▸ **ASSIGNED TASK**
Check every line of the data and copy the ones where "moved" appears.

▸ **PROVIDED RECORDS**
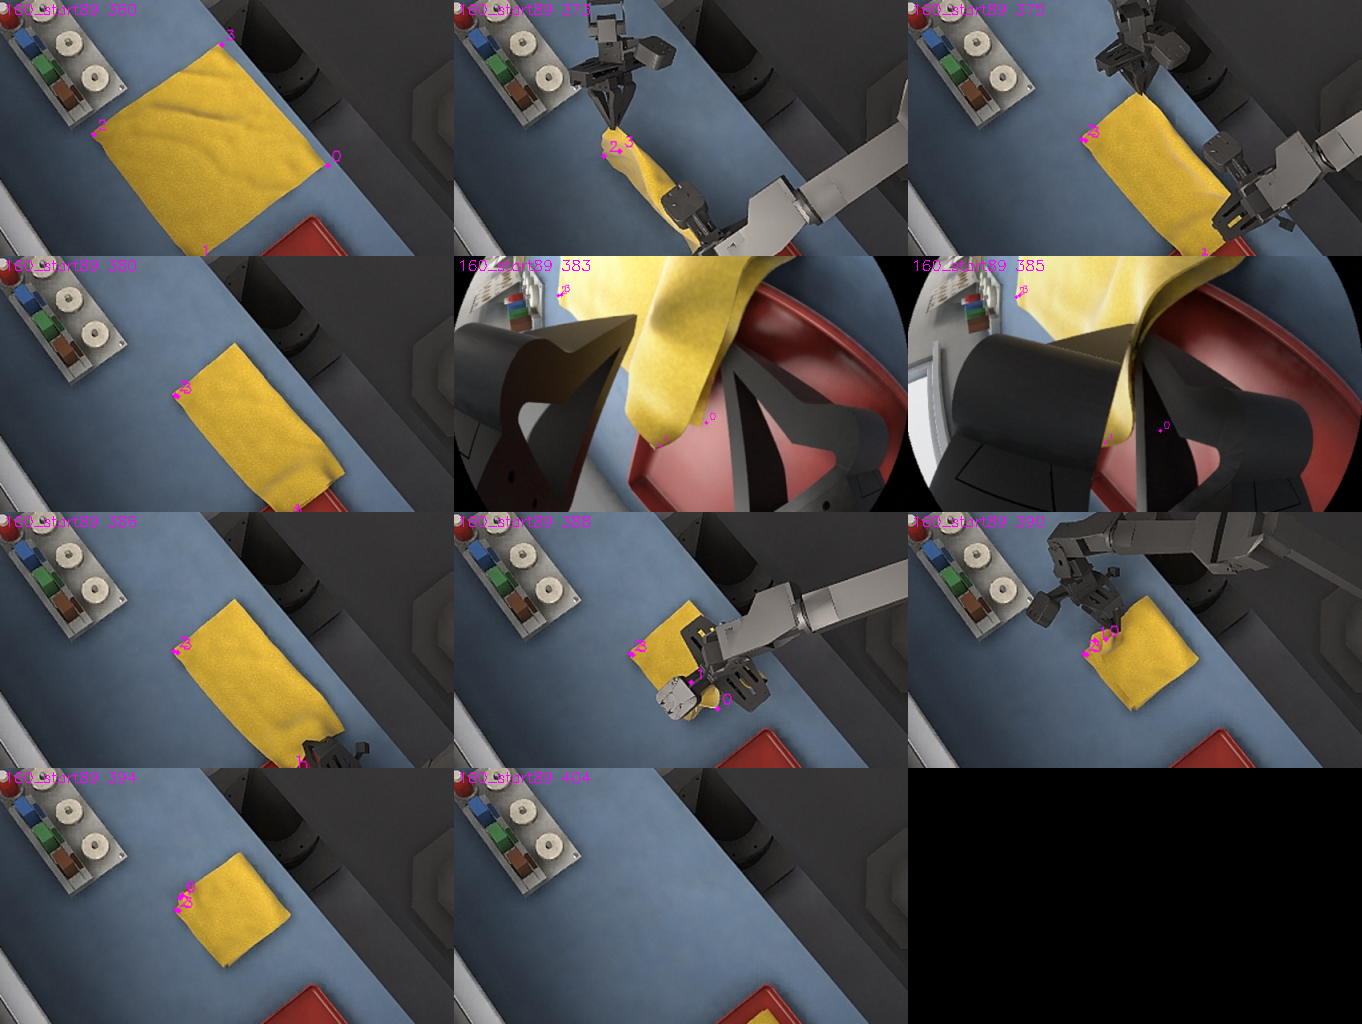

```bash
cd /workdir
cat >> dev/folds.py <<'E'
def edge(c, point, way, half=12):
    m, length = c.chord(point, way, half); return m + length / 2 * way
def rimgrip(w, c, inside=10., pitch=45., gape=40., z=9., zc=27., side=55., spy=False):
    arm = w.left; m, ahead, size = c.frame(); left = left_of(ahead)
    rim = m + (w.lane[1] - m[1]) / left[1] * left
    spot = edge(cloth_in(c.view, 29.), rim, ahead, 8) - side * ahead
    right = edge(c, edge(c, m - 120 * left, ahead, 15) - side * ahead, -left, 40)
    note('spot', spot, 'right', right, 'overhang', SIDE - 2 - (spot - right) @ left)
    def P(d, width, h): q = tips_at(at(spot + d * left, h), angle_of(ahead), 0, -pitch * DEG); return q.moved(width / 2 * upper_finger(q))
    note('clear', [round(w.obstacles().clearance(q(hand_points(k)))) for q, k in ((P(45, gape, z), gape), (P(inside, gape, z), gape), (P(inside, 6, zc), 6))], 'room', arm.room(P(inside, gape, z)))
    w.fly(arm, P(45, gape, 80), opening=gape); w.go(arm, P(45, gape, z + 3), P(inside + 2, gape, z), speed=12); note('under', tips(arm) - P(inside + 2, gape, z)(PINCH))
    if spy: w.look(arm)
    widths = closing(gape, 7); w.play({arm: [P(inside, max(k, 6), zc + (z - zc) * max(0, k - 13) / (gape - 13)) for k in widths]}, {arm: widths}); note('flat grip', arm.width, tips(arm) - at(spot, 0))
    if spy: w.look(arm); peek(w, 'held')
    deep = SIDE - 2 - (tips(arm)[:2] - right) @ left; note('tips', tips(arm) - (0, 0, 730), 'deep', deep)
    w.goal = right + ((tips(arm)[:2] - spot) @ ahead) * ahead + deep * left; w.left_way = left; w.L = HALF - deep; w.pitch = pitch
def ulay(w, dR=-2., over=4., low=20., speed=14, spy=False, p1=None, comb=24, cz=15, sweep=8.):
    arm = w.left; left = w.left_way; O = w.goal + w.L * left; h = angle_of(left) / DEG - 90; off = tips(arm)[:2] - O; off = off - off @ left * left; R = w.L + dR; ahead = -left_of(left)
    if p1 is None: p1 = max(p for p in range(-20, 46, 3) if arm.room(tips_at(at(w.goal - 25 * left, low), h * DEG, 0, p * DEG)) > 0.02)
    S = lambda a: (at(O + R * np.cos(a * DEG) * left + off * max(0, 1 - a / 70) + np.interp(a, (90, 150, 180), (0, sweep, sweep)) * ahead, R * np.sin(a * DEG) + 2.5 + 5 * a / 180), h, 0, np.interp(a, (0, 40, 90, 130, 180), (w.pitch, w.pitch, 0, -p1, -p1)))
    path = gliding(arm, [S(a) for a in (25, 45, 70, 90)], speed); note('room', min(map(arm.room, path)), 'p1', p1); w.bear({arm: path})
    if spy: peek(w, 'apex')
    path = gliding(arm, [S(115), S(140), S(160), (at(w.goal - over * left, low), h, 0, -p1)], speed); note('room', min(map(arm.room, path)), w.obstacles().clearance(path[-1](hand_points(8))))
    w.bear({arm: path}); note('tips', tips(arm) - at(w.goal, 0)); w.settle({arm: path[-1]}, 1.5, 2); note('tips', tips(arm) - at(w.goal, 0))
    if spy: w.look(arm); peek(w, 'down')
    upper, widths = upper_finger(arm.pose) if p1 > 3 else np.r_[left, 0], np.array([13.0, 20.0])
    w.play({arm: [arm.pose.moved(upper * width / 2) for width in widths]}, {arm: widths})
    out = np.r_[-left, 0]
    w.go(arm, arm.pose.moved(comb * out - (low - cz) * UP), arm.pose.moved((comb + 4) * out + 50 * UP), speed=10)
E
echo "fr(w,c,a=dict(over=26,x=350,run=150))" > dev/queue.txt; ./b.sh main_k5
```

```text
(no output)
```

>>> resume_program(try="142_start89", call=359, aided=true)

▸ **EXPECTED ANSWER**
    def P(d, width, h): q = tips_at(at(spot + d * left, h), angle_of(ahead), 0, -pitch * DEG); return q.moved(width / 2 * upper_finger(q))
    w.play({arm: [arm.pose.moved(upper * width / 2) for width in widths]}, {arm: widths})
    w.go(arm, arm.pose.moved(comb * out - (low - cz) * UP), arm.pose.moved((comb + 4) * out + 50 * UP), speed=10)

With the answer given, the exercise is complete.